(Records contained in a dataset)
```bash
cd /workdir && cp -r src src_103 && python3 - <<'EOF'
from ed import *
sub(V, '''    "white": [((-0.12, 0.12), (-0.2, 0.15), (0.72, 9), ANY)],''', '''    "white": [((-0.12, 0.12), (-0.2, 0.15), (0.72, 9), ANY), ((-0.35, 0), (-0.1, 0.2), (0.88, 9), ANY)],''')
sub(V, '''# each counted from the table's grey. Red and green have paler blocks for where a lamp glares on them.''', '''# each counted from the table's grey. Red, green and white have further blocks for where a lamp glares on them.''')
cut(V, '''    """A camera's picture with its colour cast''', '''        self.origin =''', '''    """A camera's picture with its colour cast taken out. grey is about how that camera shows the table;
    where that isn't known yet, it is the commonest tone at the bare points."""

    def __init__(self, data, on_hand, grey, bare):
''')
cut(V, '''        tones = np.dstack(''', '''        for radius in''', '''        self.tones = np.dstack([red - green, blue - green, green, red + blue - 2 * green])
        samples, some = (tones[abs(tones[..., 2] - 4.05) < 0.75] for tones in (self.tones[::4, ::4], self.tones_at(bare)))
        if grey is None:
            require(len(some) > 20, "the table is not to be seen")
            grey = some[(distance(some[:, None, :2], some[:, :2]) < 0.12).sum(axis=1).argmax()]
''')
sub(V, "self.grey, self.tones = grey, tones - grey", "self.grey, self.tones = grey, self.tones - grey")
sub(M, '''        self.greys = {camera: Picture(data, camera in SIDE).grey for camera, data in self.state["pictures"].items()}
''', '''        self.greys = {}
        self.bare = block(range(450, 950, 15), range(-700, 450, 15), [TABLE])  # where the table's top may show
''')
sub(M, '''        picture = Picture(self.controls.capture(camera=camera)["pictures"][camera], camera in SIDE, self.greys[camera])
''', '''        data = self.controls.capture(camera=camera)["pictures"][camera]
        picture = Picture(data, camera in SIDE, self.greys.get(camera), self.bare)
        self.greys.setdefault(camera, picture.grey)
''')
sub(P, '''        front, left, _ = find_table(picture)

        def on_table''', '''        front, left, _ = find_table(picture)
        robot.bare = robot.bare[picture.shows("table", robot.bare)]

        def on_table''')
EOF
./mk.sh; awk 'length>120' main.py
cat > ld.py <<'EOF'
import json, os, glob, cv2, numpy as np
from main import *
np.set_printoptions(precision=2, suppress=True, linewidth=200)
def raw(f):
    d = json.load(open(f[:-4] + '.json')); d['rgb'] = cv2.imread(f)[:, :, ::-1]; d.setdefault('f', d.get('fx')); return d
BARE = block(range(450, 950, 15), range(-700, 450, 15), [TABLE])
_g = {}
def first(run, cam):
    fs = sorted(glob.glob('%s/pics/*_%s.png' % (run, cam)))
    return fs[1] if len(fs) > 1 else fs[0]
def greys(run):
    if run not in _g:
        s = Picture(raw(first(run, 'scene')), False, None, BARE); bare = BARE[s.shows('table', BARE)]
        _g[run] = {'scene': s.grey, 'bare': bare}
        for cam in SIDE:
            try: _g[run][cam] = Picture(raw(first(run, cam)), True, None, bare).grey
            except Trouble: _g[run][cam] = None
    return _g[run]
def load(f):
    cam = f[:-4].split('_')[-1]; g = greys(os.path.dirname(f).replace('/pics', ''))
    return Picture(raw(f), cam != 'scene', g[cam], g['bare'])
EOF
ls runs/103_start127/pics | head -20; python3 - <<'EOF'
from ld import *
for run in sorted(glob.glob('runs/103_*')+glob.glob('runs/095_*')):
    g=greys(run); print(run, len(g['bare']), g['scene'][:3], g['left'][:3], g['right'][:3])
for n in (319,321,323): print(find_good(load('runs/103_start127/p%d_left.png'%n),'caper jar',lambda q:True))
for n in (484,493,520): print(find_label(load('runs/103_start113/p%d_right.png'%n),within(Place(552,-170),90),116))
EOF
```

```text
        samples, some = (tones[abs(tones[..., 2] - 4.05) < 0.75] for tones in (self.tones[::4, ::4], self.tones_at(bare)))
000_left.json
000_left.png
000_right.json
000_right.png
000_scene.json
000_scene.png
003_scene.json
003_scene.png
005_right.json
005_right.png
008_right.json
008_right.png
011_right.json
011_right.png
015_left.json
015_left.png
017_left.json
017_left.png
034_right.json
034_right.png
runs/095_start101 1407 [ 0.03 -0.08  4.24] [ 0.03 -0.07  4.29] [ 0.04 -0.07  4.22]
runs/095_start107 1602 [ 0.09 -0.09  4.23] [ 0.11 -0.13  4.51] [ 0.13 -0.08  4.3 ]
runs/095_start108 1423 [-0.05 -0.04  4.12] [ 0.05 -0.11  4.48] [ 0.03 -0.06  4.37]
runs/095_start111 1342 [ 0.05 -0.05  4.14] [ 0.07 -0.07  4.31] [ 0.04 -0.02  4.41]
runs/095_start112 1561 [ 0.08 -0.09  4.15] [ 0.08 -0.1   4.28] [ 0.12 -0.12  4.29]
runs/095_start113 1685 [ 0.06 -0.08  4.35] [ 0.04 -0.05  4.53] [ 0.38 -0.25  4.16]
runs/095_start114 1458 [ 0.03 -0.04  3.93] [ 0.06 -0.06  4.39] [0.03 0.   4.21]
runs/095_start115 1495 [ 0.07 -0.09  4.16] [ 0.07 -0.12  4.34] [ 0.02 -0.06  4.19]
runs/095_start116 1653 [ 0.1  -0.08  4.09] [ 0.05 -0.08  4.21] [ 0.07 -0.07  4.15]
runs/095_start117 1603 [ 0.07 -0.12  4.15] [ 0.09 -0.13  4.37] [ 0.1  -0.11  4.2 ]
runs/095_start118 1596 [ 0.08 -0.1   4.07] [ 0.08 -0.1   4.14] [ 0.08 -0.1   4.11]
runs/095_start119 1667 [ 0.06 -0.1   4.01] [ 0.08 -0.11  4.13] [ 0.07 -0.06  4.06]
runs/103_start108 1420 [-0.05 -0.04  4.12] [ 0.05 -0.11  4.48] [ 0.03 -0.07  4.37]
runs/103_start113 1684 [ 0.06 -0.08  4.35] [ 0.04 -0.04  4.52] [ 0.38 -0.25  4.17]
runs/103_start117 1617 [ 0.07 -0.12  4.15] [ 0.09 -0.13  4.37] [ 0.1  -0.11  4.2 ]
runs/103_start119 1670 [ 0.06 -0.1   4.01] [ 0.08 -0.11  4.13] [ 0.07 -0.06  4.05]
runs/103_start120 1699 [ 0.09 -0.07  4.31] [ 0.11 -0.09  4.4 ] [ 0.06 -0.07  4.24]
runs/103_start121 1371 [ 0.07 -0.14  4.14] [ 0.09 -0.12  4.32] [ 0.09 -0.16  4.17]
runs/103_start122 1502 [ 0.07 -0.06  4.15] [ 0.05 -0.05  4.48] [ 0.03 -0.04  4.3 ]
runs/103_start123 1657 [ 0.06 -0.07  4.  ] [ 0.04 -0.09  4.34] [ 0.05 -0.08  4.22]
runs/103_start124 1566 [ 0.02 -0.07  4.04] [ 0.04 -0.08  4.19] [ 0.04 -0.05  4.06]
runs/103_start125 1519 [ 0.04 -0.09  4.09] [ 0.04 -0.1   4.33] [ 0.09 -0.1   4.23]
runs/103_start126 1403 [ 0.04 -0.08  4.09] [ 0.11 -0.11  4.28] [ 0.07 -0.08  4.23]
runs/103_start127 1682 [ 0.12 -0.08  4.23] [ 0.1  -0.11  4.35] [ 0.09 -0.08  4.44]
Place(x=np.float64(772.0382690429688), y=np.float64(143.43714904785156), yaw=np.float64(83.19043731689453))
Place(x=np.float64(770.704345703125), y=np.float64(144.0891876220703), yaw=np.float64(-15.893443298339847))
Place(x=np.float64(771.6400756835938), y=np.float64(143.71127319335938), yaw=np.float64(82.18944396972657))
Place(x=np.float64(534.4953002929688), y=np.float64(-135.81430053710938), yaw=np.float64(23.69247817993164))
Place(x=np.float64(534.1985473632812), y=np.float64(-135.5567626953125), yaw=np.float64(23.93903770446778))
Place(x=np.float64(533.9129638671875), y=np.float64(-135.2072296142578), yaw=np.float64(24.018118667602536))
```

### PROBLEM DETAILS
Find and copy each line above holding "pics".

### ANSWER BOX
    fs = sorted(glob.glob('%s/pics/*_%s.png' % (run, cam)))
    cam = f[:-4].split('_')[-1]; g = greys(os.path.dirname(f).replace('/pics', ''))
ls runs/103_start127/pics | head -20; python3 - <<'EOF'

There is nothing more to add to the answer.